Quick Hits: Today’s Top Stories
- Israeli Prime Minister Benjamin Netanyahu on Tuesday recalled to Israel the team that had been in Doha, Qatar, to negotiate a ceasefire and hostage deal with Hamas. The decision came amid what Qatar’s prime minister described as “fundamental differences” between the two sides, as the Israeli military continues airstrikes on terrorist targets and expands its ground operations in Gaza. Meanwhile, Israel gave the United Nations permission to transport 93 aid trucks into the Strip on Tuesday, amid mounting international pressure to ramp up the delivery of food and medical supplies to the besieged enclave. On Monday, Canada, the United Kingdom, and France announced plans to undertake “concrete actions” against Israel, including the implementation of sanctions, should it continue the renewed offensive.
- Lawyers for two immigrants from Burma and Vietnam said Tuesday that the Trump administration had deported their clients to South Sudan in defiance of a federal court order. The lawyers made the allegations in an emergency appeal to U.S. District Judge Brian Murphy, who on May 7 issued an order barring the administration from deporting immigrants to any country where they are not citizens without due process. Following an emergency hearing on Tuesday, Murphy ruled that the government must “maintain custody and control” of deportees to South Sudan and other third countries to ensure the “practical feasibility of return” in the event the court deems the removals unlawful, adding that he expects the immigrants to be “treated humanely.”

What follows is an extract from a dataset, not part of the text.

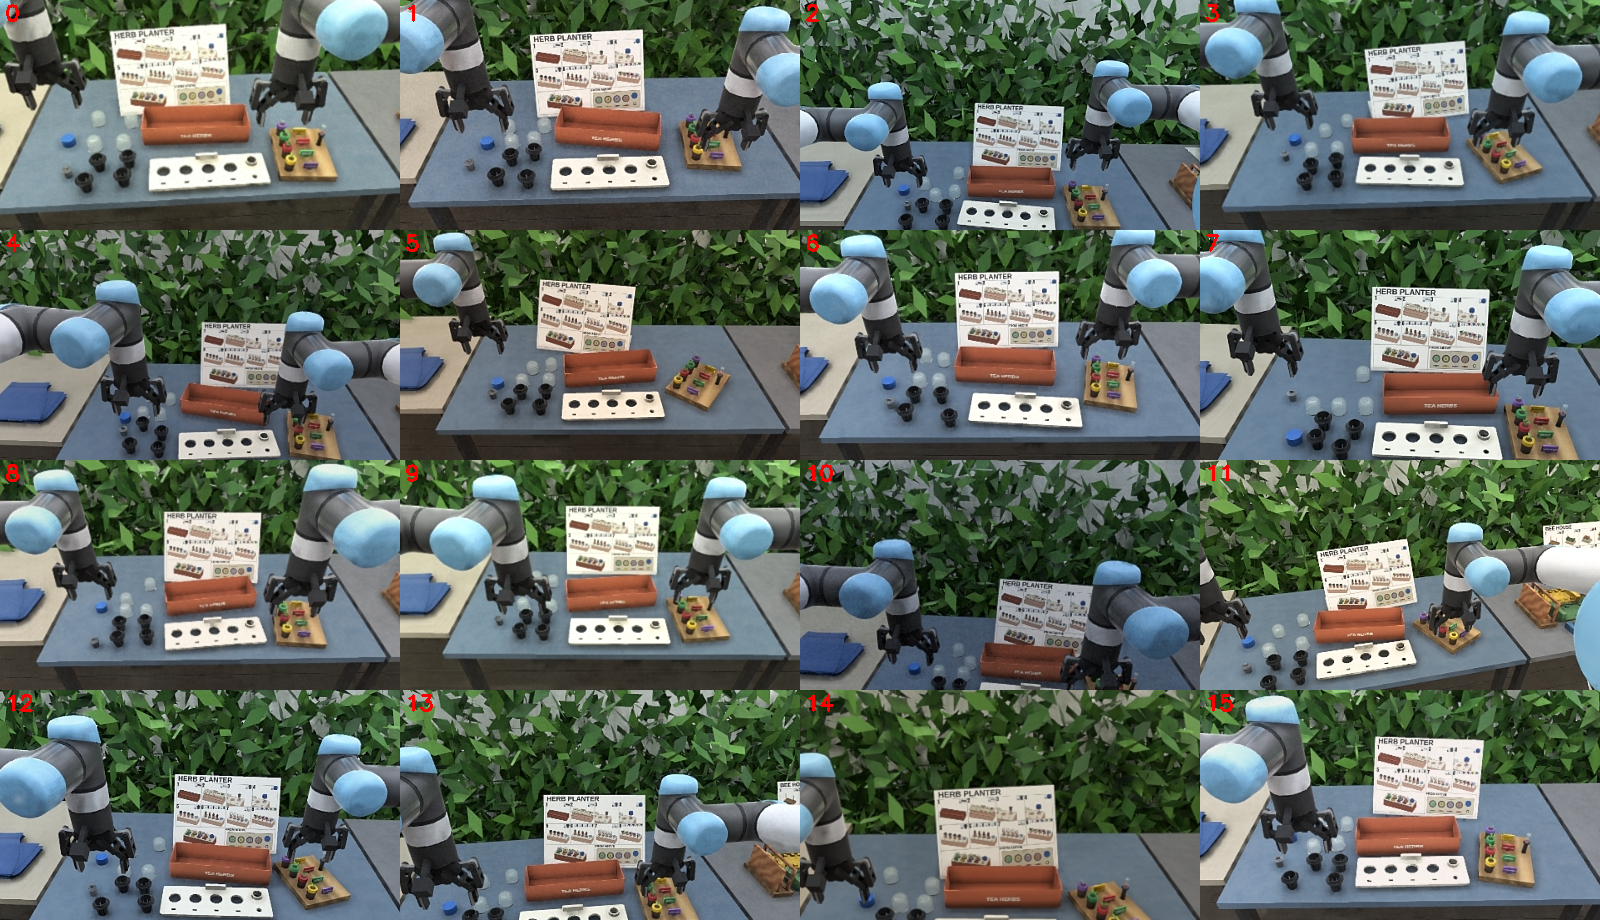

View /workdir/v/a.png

- A group of 68 illegal immigrants from Honduras and Colombia arrived in their home countries on Monday, the first wave of participants to leave the U.S. under the Trump administration’s “self-deportation” policy. In exchange for self-registering for removal via U.S. Customs and Border Protection’s CBP One app, the migrants were given a free flight, a $1,000 debit card, and the opportunity to apply to legally immigrate to the U.S. at a future point. “If you are here illegally, use the CBP Home App to take control of your departure and receive financial support to return home,” Secretary of Homeland Security Kristi Noem said in a press release.
- A panel of the federal 4th Circuit Court of Appeals on Monday denied the Trump administration’s request that an order requiring it to seek the return of a Venezuelan man deported to an El Salvadoran prison be blocked. The original order—from U.S. District Judge Stephanie Gallagher, a Trump appointee—required the administration to facilitate the return of Daniel Lozano-Camargo, ruling that his deportation under the Alien Enemies Act violated a 2024 legal settlement concerning asylum seekers who had entered the U.S. as minors. “The Government cannot facilitate Cristian’s return telepathically — it must express in words to the government of El Salvador that Cristian be released for transport back to the United States,” Judge DeAndrea Benjamin wrote for the court’s 2-1 majority, using a pseudonym to refer to Lozano-Camargo.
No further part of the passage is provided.